The lesson of The Prestige’s Transported Man act is that even the simplest, most practical spectacle can impress an audience. If someone is convinced that bigger is better or that the flashiest new technology is all that will please an audience, they are bound to run into problems. As Borden tells Angier, “You went halfway around the world, you spent a fortune, you did terrible things — really terrible things, Robert, and all for nothing.” Perhaps studios and filmmakers can learn from The Prestige.
This summer especially has shown how movies with the biggest budgets don’t necessarily garner the most attention from audiences. The long-in-development DC film set to restart the franchise universe The Flash was touted by many, such as DC Studious Co-Chair James Gunn, as one of the best comic book movies of all time. But even with Tom Cruise’s endorsement, The Flash will go down as a financial failure for Warner Bros. The return of Harrison Ford in Indiana Jones and the Dial of Destiny was also a disappointment for Disney and Lucasfilm. Both these films rely quite heavily on CGI and special effects, fueled by enormous budgets. But even the flashiness of nostalgia couldn’t attract enough moviegoers to watch these films in the theaters.

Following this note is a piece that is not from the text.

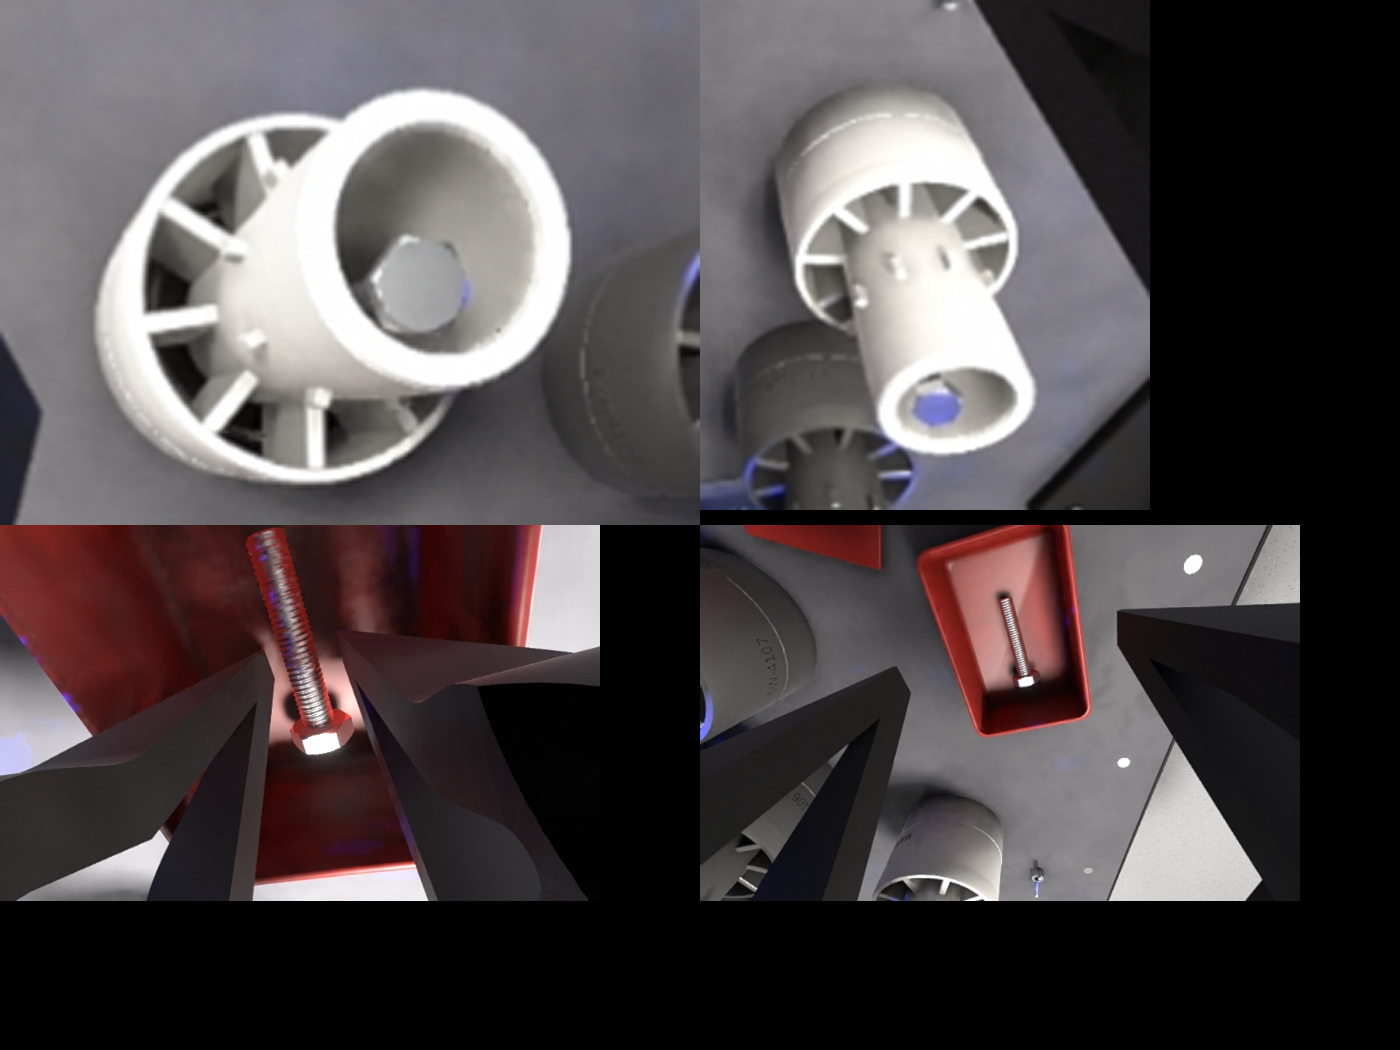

On the other hand, Christopher Nolan has had a successful career championing practical effects in his blockbusters. Take a look at his trilogy of Batman films. Batman Begins, The Dark Knight and The Dark Knight Rises were productions that prioritized on-location filming, functional props and technologies, and action filmed in real-time rather than generated in postproduction or on a green screen. In The Dark Knight, Nolan really flipped over a truck in the middle of downtown Chicago. And in The Dark Knight Rises, real planes thousands of feet in the air were filmed for the opening scene involving Bane’s introduction. Nolan has continued to use practical effects in his films as much as possible, including crashing yet another plane in Tenet. It’s worth noting that while Tenet doesn’t compare to the box office of Nolan’s other films, it was released during the pandemic when theaters were not open or very limited.
With his most recent film hitting theaters very soon, Christopher Nolan continues to stick by his commitment to practical effects. Oppenheimer has zero CGI shots, opting for real-life and coordinated explosions. The explosions could have easily been created using CGI, but with audiences who have recently demonstrated that computer-generated effects just aren’t enough of a draw nowadays, practical effects might be more of an attraction. Mission: Impossible – Dead Reckoning Part One certainly outperformed the earlier blockbusters, The Flash and Indiana Jones 5, in terms of opening week numbers, which has a lot to do with Tom Cruise’s real death-defying stunts. Nolan and Cruise are magicians in their own right, achieving impressive spectacles without the overabundance of CGI. Just like The Prestige’s Alfred Borden, they know that sometimes simple and practical works just as well, or even better than, the flashiest special effects.